Look for lay involvement that transcends the ideological divide

Redemptorist Frs. Bruce Lewandowski and Mark Owen flank parishioners and others participating in the refugee-themed Stations of the Cross in Baltimore July 23, with over 200 in attendance. (CNS/Catholic Review/Kevin J. Parks)

Are you a lay Catholic? It's time we talked.

Good news. There's agreement now conceded across the church: We have a right and an obligation to be involved in matters of church governance.

No one, at least publicly, relegates us to pay, pray and obey. We are supposed to step up.

But what should that lay involvement be?

Bill Droel of the Chicago-based National Center for the Laity has argued for decades that the role of lay involvement often is based on the wrong questions. Droel promotes the concept that the Second Vatican Council calls us to a lay vocation that exists not so much in the church, but in the world. What we do on the job, as parents, in our communities, in politics and business is as holy and to be honored as ordained ministry.

The Jesuits say God is in all things. As the National Center for the Laity notes, an important part of the Mass is the conclusion: "Go in Peace." (I have been receiving their helpful newsletters for decades — sorry, Bill, I haven't always been paying for it.)

It is an important distinction. Our work is in the world. The going forth from Mass is the beginning of our work, not the end. In Droel's view, that says much about the temptation of pastors and bishops to assume the ultimate authority on all things moral and holy. Laypeople have a particular expertise about our daily lives. A Catholic politician, for example, knows more about the process of lawmaking than any clerical adviser. A holy lay witness includes those who protested at the U.S. Senate office building on July 18 for immigrant rights.

Lay involvement in the nitty-gritty details of church life creates its own issues. First, there is the temptation to place the work of the laity around the altar as the paradigm of what is holy, often at the expense of the value of our secular work.

Our parishes and dioceses need us in this moment of crisis. Yet a wise priest once noted that lay involvement has its limits. For one thing, there are too many meetings. There's a reason why most parish leadership involves the gray-haired. It's difficult to get younger parishioners, immersed in job and family responsibilities, to take the needed time. There's a good argument it's more important for parents to attend their child's soccer game than a parish budget meeting.

Now, church leadership, battered by scandals, actively seeks lay input. No rational bishop would make a decision on a church accountability issue without it.

But what kind of input? And who should give it?

John Carr, who now teaches at Georgetown University in Washington, D.C., and once worked for the U.S. Conference of Catholic Bishops, emphasizes the importance of seeking lay input from knowledgeable people of modest means, such as the director of religious education who knows how parishes operate or the immigrant laborer who knows firsthand about the struggles of many parishioners.

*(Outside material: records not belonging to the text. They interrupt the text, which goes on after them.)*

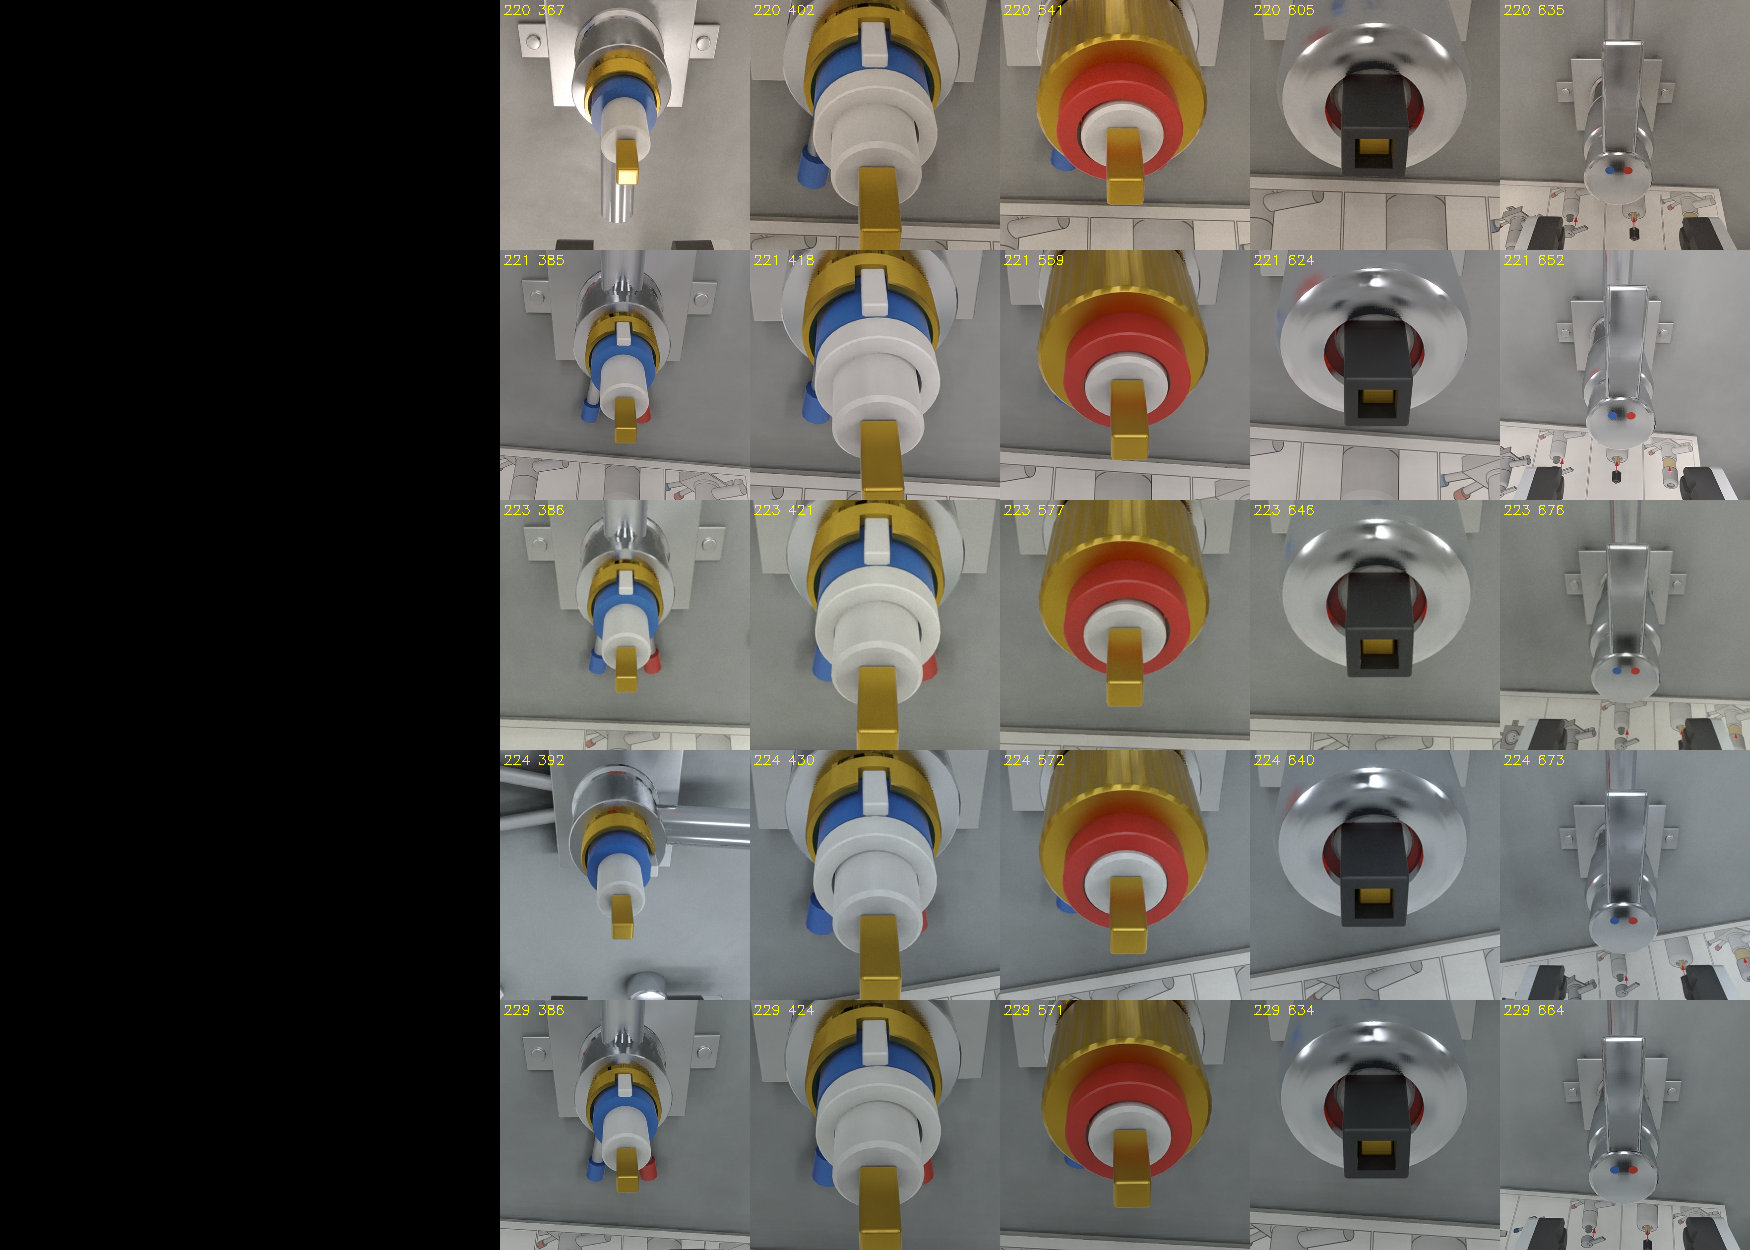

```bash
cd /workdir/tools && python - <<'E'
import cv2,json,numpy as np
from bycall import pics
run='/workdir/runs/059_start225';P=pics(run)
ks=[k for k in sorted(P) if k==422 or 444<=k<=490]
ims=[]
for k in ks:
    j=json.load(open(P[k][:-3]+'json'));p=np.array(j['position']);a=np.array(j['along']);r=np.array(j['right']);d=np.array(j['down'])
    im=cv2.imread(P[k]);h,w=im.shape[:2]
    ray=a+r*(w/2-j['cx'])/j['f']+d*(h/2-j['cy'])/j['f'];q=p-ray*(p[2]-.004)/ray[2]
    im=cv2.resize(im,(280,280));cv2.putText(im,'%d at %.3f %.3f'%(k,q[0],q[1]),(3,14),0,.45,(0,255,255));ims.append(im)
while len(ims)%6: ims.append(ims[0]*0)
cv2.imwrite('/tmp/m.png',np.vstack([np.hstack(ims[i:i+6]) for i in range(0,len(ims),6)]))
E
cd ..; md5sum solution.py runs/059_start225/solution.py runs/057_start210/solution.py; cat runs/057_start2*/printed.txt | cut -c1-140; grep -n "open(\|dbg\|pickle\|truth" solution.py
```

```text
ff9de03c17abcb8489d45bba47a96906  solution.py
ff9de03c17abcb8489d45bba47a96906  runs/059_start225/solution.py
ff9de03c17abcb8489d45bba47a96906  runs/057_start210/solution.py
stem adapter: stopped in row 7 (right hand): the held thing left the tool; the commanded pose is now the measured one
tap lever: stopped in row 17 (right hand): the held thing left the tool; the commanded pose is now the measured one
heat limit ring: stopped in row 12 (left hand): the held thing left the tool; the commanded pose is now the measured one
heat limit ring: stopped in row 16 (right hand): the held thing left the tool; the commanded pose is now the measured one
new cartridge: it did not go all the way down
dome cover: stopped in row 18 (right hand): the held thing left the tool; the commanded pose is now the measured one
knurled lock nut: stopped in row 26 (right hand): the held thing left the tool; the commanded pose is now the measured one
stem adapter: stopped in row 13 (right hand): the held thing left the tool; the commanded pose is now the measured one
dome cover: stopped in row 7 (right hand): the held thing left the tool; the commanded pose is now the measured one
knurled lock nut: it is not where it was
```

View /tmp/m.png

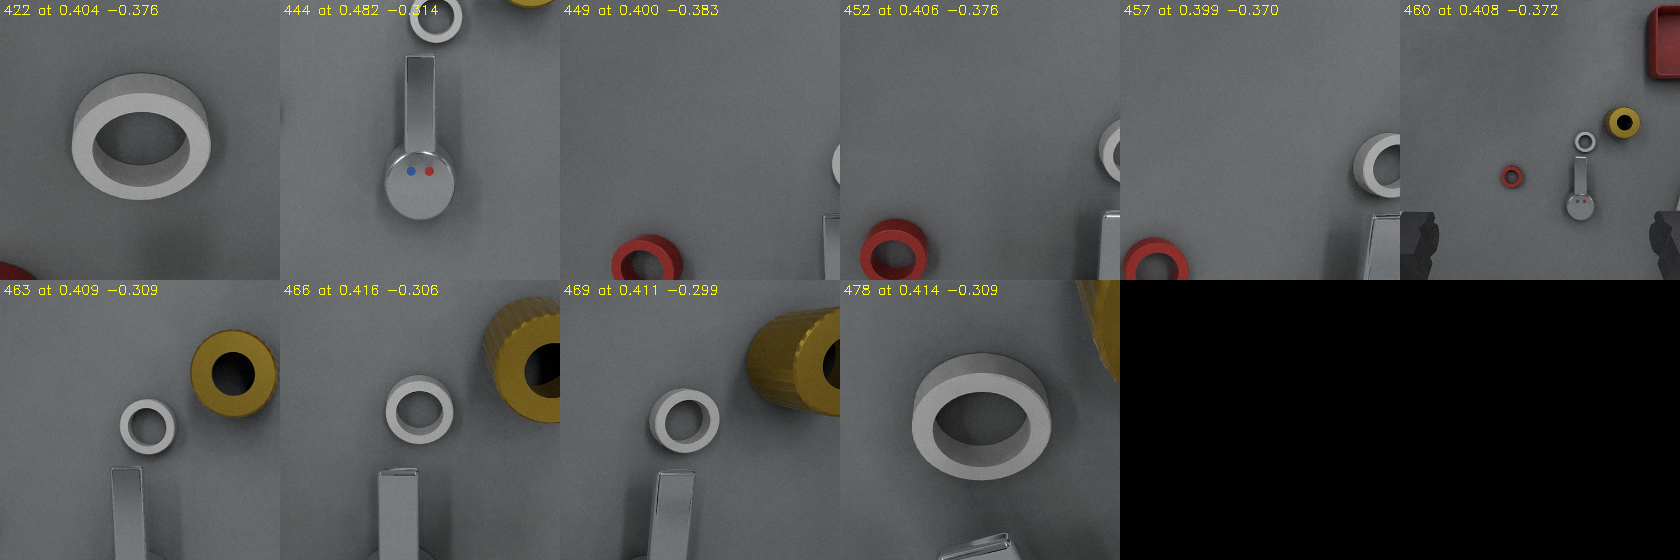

Our correspondent Dan Morris-Young reports this week on the Napa Institute, a confab of wealthy lay Catholics with invited bishops, scholars and politicians. The agenda is wide, but the implication is clear. Organizers promote the group as one with special expertise to solve the church's issues.

There is reason to doubt. Nothing is more problematic in the wider society than the sense that because people have money, there is a certain value attached to their opinions. Not to get all Bernie Sanders-ish about this, but wealthy people have their own prejudices, weaknesses and biases. They are not necessarily wiser than the rest of us. They just have more money, not necessarily more wisdom or holiness.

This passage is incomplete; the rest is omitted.